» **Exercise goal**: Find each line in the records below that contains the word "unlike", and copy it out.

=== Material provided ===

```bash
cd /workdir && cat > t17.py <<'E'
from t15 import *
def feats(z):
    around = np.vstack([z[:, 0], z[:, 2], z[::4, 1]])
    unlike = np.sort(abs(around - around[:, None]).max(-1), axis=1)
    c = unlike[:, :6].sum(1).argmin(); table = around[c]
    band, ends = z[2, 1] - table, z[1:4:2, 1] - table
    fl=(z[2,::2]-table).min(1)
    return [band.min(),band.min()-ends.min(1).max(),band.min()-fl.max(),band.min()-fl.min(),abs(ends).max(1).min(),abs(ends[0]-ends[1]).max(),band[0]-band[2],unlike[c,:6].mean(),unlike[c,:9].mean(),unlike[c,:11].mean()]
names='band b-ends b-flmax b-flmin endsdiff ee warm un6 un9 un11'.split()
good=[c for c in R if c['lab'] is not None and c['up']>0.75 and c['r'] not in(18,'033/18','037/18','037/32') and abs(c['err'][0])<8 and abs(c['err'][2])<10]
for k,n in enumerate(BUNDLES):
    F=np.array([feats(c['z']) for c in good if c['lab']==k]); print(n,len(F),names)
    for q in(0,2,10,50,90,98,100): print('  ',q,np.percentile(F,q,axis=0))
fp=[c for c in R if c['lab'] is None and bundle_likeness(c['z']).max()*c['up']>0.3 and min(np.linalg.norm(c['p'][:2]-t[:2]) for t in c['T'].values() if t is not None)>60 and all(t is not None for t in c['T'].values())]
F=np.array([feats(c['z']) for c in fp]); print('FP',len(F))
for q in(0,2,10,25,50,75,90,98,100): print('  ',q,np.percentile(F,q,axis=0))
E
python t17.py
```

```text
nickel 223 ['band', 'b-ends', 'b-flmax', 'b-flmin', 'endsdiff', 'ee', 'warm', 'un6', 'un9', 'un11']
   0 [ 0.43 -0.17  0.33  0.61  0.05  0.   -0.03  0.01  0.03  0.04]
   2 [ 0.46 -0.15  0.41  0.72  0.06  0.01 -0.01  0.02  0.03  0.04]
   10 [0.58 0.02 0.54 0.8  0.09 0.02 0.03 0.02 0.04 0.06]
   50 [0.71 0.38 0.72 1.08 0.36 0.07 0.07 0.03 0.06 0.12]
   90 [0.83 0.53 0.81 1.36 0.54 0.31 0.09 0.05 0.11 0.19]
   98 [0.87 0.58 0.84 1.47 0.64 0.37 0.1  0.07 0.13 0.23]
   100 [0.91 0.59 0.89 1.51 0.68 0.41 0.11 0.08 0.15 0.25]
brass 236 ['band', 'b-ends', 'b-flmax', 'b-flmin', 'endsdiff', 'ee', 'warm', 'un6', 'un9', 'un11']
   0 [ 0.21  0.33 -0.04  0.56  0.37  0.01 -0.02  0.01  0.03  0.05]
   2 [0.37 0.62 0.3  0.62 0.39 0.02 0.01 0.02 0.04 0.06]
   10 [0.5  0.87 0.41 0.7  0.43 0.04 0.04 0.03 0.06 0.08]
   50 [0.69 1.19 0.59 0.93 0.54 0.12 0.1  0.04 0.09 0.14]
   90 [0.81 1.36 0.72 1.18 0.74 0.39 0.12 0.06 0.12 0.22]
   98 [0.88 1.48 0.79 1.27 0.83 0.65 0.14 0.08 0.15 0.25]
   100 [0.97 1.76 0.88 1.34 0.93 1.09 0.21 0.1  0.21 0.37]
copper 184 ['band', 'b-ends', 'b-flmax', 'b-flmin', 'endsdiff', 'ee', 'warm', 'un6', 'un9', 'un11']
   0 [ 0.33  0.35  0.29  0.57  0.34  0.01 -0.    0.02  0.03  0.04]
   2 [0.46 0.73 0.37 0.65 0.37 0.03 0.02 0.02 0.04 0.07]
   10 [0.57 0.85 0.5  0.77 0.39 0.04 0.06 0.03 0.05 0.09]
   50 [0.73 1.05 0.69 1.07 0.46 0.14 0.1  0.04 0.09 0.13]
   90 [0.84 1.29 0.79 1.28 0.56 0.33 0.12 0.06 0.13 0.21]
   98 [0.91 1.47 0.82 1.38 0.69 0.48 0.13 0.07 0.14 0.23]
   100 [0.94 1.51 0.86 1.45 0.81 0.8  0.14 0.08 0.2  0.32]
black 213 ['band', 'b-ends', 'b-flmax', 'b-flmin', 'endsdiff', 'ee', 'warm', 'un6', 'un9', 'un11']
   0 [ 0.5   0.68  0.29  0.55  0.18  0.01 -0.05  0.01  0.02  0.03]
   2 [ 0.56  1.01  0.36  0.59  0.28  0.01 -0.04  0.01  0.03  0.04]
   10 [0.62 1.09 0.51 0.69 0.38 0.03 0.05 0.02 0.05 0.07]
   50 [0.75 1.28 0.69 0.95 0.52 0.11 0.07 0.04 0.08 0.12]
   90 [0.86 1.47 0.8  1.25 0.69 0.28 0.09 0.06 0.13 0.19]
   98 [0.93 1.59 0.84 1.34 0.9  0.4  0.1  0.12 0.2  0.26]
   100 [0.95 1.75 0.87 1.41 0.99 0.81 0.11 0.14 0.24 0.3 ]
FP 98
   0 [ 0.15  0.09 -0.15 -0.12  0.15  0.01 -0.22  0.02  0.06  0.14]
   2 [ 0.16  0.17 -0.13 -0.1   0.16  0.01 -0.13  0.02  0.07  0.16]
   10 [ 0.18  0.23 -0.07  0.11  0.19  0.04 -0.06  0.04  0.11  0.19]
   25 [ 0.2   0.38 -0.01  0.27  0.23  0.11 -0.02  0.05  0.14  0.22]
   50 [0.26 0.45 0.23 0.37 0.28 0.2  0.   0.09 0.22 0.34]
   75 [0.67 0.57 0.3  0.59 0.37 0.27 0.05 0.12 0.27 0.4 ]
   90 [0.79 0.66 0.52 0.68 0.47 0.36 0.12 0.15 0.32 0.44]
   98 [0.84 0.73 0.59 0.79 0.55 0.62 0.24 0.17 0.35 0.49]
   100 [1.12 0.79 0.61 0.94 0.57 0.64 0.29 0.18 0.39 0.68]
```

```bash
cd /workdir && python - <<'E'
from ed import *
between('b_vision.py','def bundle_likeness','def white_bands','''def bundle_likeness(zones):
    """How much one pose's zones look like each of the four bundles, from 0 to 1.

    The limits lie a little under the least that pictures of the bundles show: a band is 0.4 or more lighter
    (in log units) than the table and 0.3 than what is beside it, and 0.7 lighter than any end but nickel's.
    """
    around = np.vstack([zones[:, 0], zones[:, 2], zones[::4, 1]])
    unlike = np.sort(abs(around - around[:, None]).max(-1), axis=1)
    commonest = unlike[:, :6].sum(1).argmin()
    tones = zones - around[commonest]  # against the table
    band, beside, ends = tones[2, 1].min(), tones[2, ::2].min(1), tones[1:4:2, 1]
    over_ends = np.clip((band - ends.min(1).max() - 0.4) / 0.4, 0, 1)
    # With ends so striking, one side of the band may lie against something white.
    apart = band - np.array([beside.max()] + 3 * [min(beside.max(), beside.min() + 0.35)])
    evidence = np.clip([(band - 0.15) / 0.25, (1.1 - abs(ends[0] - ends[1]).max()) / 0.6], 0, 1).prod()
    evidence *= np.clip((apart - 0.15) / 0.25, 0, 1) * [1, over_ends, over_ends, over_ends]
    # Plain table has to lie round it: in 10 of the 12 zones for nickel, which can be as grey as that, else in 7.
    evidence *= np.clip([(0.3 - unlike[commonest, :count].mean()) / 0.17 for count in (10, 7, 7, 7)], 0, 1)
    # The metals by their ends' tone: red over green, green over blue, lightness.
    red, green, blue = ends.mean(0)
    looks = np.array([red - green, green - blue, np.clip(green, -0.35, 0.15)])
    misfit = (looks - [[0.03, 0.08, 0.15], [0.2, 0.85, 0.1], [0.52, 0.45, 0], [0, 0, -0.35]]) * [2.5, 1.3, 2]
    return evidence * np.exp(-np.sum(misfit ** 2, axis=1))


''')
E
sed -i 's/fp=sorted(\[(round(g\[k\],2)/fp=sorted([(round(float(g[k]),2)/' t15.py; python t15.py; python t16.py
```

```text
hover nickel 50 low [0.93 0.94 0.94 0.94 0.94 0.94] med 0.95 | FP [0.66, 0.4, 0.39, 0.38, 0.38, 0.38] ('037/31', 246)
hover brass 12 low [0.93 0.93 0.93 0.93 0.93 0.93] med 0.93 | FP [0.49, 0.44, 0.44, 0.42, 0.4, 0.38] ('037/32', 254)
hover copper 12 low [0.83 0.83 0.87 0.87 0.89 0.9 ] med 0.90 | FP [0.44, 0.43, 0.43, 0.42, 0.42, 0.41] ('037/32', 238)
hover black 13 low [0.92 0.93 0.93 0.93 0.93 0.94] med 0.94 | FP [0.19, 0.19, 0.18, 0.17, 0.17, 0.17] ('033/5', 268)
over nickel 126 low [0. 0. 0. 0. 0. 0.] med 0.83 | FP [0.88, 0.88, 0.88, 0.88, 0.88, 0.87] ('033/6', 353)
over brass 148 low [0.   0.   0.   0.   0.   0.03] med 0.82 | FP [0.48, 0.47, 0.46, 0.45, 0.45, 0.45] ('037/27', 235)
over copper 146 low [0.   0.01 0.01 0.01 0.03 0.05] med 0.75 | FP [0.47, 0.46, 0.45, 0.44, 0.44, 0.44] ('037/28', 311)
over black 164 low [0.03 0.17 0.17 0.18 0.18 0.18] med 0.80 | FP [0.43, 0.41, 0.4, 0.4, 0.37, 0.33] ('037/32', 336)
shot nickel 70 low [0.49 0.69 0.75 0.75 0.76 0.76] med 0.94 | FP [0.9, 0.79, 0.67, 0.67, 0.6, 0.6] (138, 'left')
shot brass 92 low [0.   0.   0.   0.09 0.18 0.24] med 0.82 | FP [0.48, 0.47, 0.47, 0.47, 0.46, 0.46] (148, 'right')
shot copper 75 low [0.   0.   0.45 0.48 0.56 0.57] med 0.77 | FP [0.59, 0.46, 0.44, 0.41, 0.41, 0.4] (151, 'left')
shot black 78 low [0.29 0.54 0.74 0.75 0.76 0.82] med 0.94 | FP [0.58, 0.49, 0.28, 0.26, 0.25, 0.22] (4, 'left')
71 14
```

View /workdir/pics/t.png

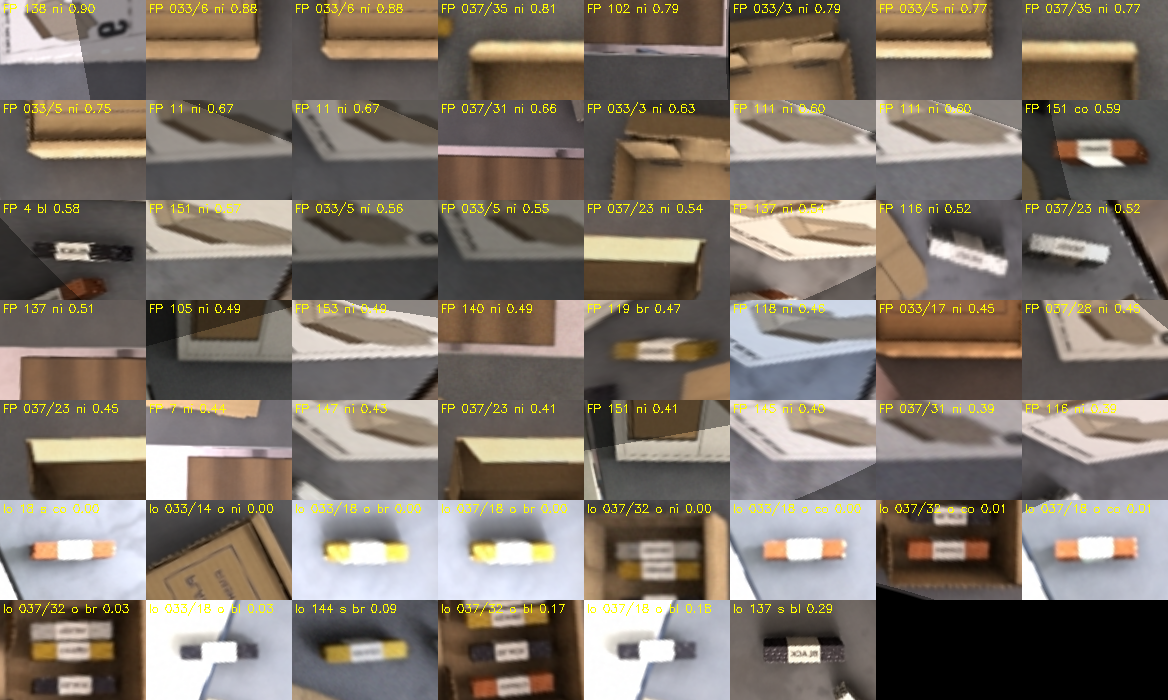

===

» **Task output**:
    unlike = np.sort(abs(around - around[:, None]).max(-1), axis=1)
    c = unlike[:, :6].sum(1).argmin(); table = around[c]
    return [band.min(),band.min()-ends.min(1).max(),band.min()-fl.max(),band.min()-fl.min(),abs(ends).max(1).min(),abs(ends[0]-ends[1]).max(),band[0]-band[2],unlike[c,:6].mean(),unlike[c,:9].mean(),unlike[c,:11].mean()]
    unlike = np.sort(abs(around - around[:, None]).max(-1), axis=1)
    commonest = unlike[:, :6].sum(1).argmin()
    evidence *= np.clip([(0.3 - unlike[commonest, :count].mean()) / 0.17 for count in (10, 7, 7, 7)], 0, 1)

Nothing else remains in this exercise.